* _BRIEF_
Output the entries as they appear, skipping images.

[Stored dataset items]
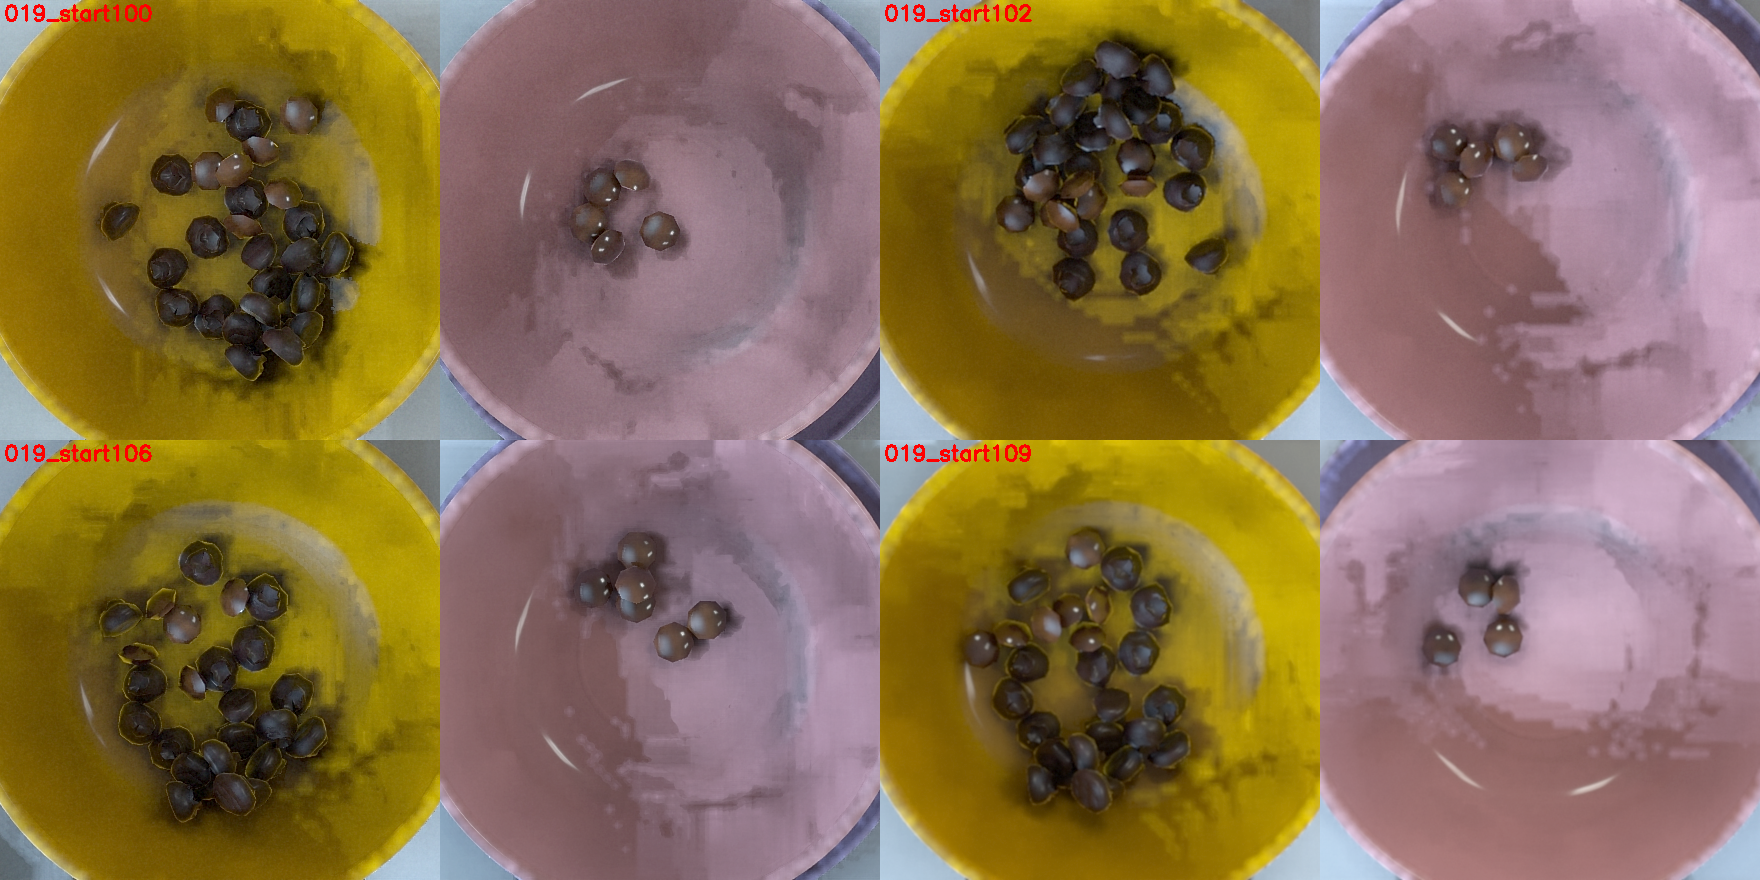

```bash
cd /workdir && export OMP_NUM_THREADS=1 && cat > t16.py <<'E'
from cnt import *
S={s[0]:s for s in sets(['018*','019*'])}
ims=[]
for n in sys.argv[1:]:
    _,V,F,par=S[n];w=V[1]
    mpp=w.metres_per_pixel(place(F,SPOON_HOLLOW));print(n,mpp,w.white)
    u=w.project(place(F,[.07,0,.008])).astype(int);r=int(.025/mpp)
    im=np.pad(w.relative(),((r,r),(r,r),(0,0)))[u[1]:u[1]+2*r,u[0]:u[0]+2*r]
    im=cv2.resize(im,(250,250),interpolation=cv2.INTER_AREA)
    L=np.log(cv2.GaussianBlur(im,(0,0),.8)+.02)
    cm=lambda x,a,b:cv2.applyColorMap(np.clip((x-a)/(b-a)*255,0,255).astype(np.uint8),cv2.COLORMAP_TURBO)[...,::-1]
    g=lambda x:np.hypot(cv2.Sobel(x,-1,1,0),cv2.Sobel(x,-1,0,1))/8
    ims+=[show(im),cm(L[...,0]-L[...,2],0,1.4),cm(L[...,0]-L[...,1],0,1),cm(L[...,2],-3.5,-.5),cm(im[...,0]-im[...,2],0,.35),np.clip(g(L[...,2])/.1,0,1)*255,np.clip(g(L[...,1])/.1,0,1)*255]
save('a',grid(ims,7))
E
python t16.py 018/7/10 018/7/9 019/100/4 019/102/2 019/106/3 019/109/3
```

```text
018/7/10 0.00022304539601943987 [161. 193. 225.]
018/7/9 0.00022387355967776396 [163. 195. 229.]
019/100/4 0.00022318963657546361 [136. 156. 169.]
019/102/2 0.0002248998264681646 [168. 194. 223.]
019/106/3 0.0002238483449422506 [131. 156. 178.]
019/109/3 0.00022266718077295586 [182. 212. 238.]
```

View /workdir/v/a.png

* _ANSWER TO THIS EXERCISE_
```bash
cd /workdir && export OMP_NUM_THREADS=1 && cat > t16.py <<'E'
from cnt import *
S={s[0]:s for s in sets(['018*','019*'])}
ims=[]
for n in sys.argv[1:]:
    _,V,F,par=S[n];w=V[1]
    mpp=w.metres_per_pixel(place(F,SPOON_HOLLOW));print(n,mpp,w.white)
    u=w.project(place(F,[.07,0,.008])).astype(int);r=int(.025/mpp)
    im=np.pad(w.relative(),((r,r),(r,r),(0,0)))[u[1]:u[1]+2*r,u[0]:u[0]+2*r]
    im=cv2.resize(im,(250,250),interpolation=cv2.INTER_AREA)
    L=np.log(cv2.GaussianBlur(im,(0,0),.8)+.02)
    cm=lambda x,a,b:cv2.applyColorMap(np.clip((x-a)/(b-a)*255,0,255).astype(np.uint8),cv2.COLORMAP_TURBO)[...,::-1]
    g=lambda x:np.hypot(cv2.Sobel(x,-1,1,0),cv2.Sobel(x,-1,0,1))/8
    ims+=[show(im),cm(L[...,0]-L[...,2],0,1.4),cm(L[...,0]-L[...,1],0,1),cm(L[...,2],-3.5,-.5),cm(im[...,0]-im[...,2],0,.35),np.clip(g(L[...,2])/.1,0,1)*255,np.clip(g(L[...,1])/.1,0,1)*255]
save('a',grid(ims,7))
E
python t16.py 018/7/10 018/7/9 019/100/4 019/102/2 019/106/3 019/109/3
```

```text
018/7/10 0.00022304539601943987 [161. 193. 225.]
018/7/9 0.00022387355967776396 [163. 195. 229.]
019/100/4 0.00022318963657546361 [136. 156. 169.]
019/102/2 0.0002248998264681646 [168. 194. 223.]
019/106/3 0.0002238483449422506 [131. 156. 178.]
019/109/3 0.00022266718077295586 [182. 212. 238.]
```

View /workdir/v/a.png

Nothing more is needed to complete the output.